UNITED STATES

SECURITIES AND EXCHANGE COMMISSION

WASHINGTON, D.C. 20549

______________

 

FORM 8-K

 

CURRENT REPORT

PURSUANT TO SECTION 13 OR 15(d) OF THE

SECURITIES EXCHANGE ACT OF 1934

 

Date of Report (Date of earliest event reported): October 2, 2018

 

CPI AEROSTRUCTURES, INC.
(Exact Name of Registrant as Specified in Charter)

 

New York   001-11398   11-2520310

(State or Other Jurisdiction

of Incorporation)

 

(Commission

File Number)

 

(IRS Employer

Identification No.)

 

91 Heartland Boulevard, Edgewood, New York   11717
(Address of Principal Executive Offices)   (Zip Code)

 

Registrant’s telephone number, including area code: (631) 586-5200

 

N/A
(Former Name or Former Address, if Changed Since Last Report)

 

Check the appropriate box below if the Form 8-K filing is intended to simultaneously satisfy the filing obligation of Holdco under any of the following provisions (see General Instruction A.2. below):

 

Written communications pursuant to Rule 425 under the Securities Act (17 CFR 230.425)

 

Soliciting material pursuant to Rule 14a-12 under the Exchange Act (17 CFR 240.14a-12)

 

Pre-commencement communications pursuant to Rule 14d-2(b) under the Exchange Act (17 CFR 240.14d-2(b))

 

Pre-commencement communications pursuant to Rule 13e-4(c) under the Exchange Act (17 CFR 240.13e 4(c))
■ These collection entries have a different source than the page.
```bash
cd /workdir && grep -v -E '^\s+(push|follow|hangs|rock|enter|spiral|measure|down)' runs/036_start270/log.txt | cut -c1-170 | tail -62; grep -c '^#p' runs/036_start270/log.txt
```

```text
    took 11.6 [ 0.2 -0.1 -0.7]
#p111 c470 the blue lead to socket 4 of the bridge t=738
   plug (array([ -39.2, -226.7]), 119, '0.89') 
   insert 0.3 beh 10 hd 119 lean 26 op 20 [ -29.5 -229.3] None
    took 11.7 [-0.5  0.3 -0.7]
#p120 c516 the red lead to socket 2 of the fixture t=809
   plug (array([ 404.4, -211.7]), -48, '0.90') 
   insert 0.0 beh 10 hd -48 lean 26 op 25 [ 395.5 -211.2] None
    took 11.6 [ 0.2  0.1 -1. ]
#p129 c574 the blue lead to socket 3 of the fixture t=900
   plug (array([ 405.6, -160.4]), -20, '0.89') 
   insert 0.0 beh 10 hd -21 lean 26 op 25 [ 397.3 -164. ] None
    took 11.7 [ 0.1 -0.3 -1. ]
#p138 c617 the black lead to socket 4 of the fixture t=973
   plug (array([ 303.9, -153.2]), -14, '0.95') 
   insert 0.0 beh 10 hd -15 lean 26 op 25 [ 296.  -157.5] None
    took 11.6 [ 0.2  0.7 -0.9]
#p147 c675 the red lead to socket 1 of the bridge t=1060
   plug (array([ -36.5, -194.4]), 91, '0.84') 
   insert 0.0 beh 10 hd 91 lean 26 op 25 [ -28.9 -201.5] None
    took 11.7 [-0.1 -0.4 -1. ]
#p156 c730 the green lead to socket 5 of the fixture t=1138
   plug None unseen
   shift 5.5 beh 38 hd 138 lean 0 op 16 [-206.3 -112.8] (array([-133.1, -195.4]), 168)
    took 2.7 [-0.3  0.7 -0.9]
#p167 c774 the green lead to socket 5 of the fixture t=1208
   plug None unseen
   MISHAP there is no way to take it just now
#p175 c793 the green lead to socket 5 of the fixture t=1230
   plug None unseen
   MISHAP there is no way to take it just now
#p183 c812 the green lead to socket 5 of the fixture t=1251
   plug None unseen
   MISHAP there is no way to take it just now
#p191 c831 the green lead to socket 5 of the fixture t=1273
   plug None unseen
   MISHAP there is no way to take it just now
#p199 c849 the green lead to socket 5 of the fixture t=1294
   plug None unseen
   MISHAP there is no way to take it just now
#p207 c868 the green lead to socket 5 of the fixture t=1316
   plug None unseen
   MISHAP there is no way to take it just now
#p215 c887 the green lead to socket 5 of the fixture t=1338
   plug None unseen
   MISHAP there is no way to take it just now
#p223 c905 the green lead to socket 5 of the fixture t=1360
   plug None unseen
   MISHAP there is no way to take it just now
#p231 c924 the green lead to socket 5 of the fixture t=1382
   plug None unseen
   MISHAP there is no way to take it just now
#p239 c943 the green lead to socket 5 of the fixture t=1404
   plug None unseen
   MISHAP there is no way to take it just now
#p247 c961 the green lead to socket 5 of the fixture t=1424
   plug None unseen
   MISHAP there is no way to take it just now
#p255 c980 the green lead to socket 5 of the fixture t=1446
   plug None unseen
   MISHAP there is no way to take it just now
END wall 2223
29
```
Indicate by check mark whether the registrant is an emerging growth company as defined in Rule 405 of the Securities Act of 1933 (§230.405 of this chapter) or Rule 12b-2 of the Securities Exchange Act of 1934 (§240.12b-2 of this chapter).

 

Emerging growth company   ☐

 

If an emerging growth company, indicate by check mark if the registrant has elected not to use the extended transition period for complying with any new or revised financial accounting standards provided pursuant to Section 13(a) of the Exchange Act. ☐

 

 
 

 

 

Item 1.02Termination of a Material Definitive Agreement.

The information furnished under Item 7.01 is incorporated herein by reference.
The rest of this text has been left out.